After several days of not enough hours in the day, I finally had the chance to catch up on some blog reading. Over at billy's blog, the subject was charity.
He and I have similar concerns. We both have given larger gifts in previous years and have cut back in our gift giving. Unfortunately, charities need our assistance more than ever.
The US government is balancing it's budget in part by cutting back on grants to charitable organizations. Every single one of those organizations is calling my home and filling my mailbox with their pleas for help.
One year, I had the brilliant idea that I would give a large number of groups small amounts, dispersing what I had to share not quite to the nth degree. WOW, was that a BAD idea! Now they are selling their mailing lists and I am drowning in the volume of requests for help.

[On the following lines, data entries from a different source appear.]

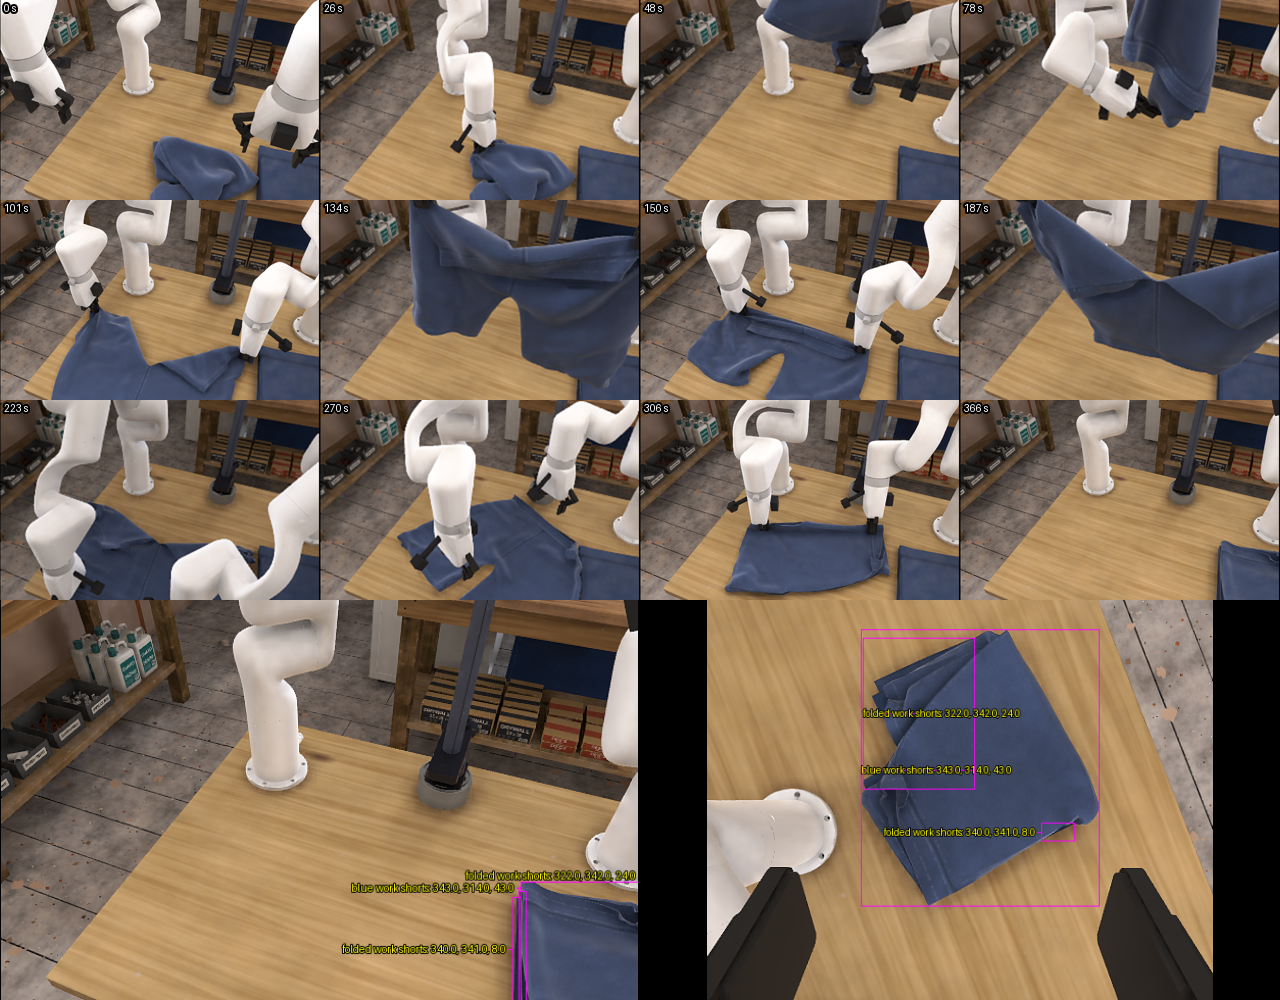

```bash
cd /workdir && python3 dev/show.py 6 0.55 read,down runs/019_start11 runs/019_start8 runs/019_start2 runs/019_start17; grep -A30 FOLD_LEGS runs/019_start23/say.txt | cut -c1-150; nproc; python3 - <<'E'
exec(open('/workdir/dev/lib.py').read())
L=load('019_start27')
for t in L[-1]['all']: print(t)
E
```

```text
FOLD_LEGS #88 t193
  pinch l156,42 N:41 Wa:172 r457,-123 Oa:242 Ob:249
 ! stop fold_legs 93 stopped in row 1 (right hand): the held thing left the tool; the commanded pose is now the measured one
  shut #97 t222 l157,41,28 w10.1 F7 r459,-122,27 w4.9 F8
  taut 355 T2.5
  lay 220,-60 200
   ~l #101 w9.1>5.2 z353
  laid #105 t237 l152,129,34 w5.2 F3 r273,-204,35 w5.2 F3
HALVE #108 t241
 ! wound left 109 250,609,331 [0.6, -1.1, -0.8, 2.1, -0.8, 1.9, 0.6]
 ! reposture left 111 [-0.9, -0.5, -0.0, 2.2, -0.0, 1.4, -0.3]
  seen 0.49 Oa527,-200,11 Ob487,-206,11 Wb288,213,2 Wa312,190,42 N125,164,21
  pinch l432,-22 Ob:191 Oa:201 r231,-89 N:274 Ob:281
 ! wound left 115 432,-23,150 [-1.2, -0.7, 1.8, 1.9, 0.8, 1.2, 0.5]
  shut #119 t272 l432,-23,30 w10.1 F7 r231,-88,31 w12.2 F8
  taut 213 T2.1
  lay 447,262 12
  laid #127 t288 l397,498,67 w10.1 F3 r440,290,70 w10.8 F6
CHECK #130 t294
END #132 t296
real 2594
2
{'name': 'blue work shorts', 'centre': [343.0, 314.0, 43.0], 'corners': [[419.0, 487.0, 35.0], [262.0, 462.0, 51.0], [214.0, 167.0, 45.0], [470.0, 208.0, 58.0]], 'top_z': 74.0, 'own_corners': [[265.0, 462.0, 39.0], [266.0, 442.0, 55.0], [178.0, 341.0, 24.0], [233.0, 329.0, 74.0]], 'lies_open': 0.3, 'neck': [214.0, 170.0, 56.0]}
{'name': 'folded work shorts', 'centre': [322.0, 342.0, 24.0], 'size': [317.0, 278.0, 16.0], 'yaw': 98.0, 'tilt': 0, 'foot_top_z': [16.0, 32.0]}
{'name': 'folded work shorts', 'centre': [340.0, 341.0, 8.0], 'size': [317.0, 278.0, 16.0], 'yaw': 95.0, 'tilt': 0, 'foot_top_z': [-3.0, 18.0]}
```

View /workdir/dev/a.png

We have decided not to respond to ANY request for donations over the phone. Fund raisers are getting testier than they've been in the past, and some are downright rude. I try to interrupt them early in their spiel so I don't waste their time, and if they don't accept no, but keep right on, I hang up. It makes me feel rotten.
I have focused on four charities that I wish to support: Habitat for Humanity, the Salvation Army, a local food pantry and the Neediest Kid's Fund, sponsored by WGN radio. We occasionally support the Cancer Fund, too, but those donations are not made at Christmas. I can think of dozens of other groups I'd like to support, including anything having to do with education, or helping destitute families.
I'm trying to budget here and there, so that I can make my contributions for the year, and it seems that each year things have gotten tighter and tighter. We clean out closets and make donations to the groups that accept things for resale, or to help destitute families. I give change to the seasonal collections, I write small checks here and there, and try to give my time where I can. I can't help feeling it's not enough.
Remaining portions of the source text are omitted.